Monday, January 2, 2017

The Aga Khan, Sherlock, and Macca on St. Bart's

She is greeting this glorious new year with a cold, folks - sore throat and runny nose, but otherwise hale. Many have been much sicker this holiday period, and this bug is no surprise, it has been incubating for days. So - no movies, no Y, just taking it easy - thank God I don't have to teach. Tangelos - fruit of the gods - leftover turkey soup, a newly-made ratatouille, and just a bit of wine to wash it all down.

Yesterday, a huge treat - to the Aga Khan Museum of Islamic Art with Nick and Beth-Anne. It's a brand new museum in the northern reaches of the city, hard to get to without a car, but with the 3 of us sharing transit costs the trip was fast and easy. What a spectacular place - a gorgeous building flooded with light, just the right size for a museum, with a stunning but not overwhelming collection of artifacts. There's a special exhibition now about the ancient art of Syria, particularly heartbreaking because we know so much of the country and its art has been obliterated. And there's a permanent collection of such fine objects, some from many centuries B.C. It's hard to link the delicacy and beauty of the art with the murderous extremists we associate with Islam today. And what's made so clear is the confluence of Islam, Christianity and Judaism, all originating from the same part of the world with many similarities and even some of the same founders - Abraham et al. And yet today, all so very far apart.
 Photography was forbidden - this is from a book. It's the skeleton of a leaf covered with gold calligraphy, incredibly intricate.
An art project done with immigrant kids - to take a box and create what 'home' meant to them. Very stirring.

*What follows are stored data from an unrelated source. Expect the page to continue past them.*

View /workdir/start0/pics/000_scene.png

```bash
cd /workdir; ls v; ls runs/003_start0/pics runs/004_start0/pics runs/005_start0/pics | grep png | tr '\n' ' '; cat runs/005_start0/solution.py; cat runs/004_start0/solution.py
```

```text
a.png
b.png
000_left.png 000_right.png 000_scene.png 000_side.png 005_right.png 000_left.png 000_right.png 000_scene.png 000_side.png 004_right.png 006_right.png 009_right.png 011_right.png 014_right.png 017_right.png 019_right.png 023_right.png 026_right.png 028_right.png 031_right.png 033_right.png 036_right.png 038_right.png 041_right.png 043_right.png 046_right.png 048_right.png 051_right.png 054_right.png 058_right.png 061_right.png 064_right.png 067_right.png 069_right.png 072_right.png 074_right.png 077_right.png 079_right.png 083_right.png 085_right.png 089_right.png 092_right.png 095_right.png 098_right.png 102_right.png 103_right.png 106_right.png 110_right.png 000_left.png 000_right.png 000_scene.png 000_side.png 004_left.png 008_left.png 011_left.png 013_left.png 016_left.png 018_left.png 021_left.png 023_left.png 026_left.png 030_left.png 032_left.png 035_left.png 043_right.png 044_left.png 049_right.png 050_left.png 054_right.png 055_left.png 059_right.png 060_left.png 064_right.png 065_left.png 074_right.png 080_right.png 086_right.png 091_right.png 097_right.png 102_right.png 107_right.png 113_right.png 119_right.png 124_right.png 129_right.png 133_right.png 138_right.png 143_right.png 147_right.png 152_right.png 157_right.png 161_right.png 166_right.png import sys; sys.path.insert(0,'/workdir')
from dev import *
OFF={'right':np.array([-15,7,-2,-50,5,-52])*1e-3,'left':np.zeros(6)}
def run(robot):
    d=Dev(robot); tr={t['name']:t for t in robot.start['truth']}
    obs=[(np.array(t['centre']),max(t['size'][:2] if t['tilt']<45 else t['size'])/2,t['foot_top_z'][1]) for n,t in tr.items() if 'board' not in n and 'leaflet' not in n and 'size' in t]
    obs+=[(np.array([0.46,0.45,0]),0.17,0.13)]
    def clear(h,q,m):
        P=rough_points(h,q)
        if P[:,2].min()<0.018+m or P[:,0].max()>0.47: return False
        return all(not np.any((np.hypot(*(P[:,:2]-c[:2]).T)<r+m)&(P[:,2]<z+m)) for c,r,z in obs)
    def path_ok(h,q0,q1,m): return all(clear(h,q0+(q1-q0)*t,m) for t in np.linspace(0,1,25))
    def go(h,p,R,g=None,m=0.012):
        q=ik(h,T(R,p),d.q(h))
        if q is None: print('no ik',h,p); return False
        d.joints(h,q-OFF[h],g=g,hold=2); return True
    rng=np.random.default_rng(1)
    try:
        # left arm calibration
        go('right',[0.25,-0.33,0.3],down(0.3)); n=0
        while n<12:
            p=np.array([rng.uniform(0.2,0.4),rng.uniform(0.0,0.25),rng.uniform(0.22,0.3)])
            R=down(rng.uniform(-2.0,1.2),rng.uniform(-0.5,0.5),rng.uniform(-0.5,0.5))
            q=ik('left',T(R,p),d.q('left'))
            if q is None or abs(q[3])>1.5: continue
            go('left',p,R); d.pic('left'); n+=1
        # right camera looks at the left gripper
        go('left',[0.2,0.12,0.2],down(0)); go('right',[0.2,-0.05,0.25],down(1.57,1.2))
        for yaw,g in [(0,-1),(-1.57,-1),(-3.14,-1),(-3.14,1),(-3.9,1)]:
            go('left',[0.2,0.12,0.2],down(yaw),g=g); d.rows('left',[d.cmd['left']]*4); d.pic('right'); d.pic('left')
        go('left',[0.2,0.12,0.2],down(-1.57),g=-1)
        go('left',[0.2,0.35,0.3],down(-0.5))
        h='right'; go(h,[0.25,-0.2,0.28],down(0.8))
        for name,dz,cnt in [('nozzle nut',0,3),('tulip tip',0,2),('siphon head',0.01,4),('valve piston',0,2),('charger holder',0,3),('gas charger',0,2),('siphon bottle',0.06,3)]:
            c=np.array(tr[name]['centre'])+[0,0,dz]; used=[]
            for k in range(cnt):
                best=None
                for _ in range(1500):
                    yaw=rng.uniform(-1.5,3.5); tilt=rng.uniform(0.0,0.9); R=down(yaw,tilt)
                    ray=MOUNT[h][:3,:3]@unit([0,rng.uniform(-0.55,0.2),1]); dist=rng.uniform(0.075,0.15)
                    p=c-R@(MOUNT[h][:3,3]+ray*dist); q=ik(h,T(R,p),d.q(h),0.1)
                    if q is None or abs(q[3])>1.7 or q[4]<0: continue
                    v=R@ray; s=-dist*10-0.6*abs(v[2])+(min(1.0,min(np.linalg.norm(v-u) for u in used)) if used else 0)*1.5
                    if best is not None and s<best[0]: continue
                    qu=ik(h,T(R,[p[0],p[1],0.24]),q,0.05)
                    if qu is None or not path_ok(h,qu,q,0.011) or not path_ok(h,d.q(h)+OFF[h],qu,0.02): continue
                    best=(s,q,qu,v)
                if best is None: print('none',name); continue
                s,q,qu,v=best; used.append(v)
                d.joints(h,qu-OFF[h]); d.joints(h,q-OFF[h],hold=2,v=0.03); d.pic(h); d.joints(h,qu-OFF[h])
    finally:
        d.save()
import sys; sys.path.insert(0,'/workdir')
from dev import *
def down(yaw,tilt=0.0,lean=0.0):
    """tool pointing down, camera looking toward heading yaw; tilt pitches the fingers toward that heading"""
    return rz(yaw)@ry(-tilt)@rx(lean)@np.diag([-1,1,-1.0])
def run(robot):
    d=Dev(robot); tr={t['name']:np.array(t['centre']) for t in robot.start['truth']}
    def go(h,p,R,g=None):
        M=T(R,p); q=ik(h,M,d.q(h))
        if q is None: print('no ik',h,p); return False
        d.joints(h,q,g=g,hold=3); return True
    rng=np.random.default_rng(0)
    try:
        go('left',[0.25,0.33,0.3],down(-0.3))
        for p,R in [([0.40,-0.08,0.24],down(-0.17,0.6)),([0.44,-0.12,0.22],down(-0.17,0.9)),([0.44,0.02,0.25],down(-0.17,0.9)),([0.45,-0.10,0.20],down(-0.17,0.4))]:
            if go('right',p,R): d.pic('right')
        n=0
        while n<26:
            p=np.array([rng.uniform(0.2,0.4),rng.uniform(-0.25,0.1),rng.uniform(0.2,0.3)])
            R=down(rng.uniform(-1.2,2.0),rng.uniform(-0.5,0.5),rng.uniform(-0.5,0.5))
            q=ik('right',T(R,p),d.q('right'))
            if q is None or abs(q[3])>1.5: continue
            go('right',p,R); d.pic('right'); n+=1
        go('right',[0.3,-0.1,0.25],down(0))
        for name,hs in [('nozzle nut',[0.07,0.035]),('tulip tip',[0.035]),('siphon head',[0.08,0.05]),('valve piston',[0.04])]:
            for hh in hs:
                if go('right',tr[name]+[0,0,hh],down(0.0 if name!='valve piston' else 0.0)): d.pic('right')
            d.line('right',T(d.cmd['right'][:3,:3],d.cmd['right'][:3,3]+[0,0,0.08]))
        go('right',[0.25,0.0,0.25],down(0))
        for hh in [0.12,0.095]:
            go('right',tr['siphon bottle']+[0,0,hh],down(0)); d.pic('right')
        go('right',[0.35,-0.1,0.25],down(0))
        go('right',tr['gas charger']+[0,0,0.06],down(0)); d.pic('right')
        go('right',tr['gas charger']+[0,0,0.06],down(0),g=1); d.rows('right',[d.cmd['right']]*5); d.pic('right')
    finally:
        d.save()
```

From the sublime to another kind of sublime - Wayson came for dinner and we watched Sherlock together, I trying to explain, quickly, who was who, as he'd never seen one before, and it all whizzes by at such speed. So much fun! Spoiler alert: I was sorry Mary had to go, though she did have a death scene worthy of Shakespeare. I did wonder, in the swimming pool fight scene, how Sherlock had the muscle to take on a trained assassin; we have never seen him working out yet suddenly there he is, James Bond-style, wrestling in the pool. I was waiting for the wet shirt moment, like Mr. Darcy's, but no, we just hurtled on to the next nearly-incomprehensible scene - I mean, that key confrontation with Mary about her past, where were they, in an office Sherlock has created in a walk-in tomb in a cemetery? Did I miss something?Yes, undoubtedly. Can't wait for next week, when Toby Jones leers onstage as the next arch-villain.

More sad news: writer, art critic and all round wise man John Berger has died at the age of 90. From a Guardian article:
In a conversation with Susan Sontag, he once said: “A story is always a rescuing operation.” And he has also said: “If I’m a storyteller it’s because I listen. For me, a storyteller is like a passeur who gets contraband across a frontier.”
What a great way to look at storytelling - smuggling stories.

To cheer you up, if you need cheering, please go to YouTube and enter Paul McCartney St. Bart's the Killers. Macca is vacationing on the island of St. Barts with his wife and daughter Stella, and on New Year's Eve was apparently at a big party at the home of some Russian oligarch who had hired the band the Killers to play. They invited Paul on stage and launched into an impromptu version of that sweet old-fashioned ballad Helter Skelter, and Paul just rocks like a teenager. If I have half that energy when I'm 74 - or even tomorrow - I will be a happy woman. Frisky, that's what he is, damn frisky.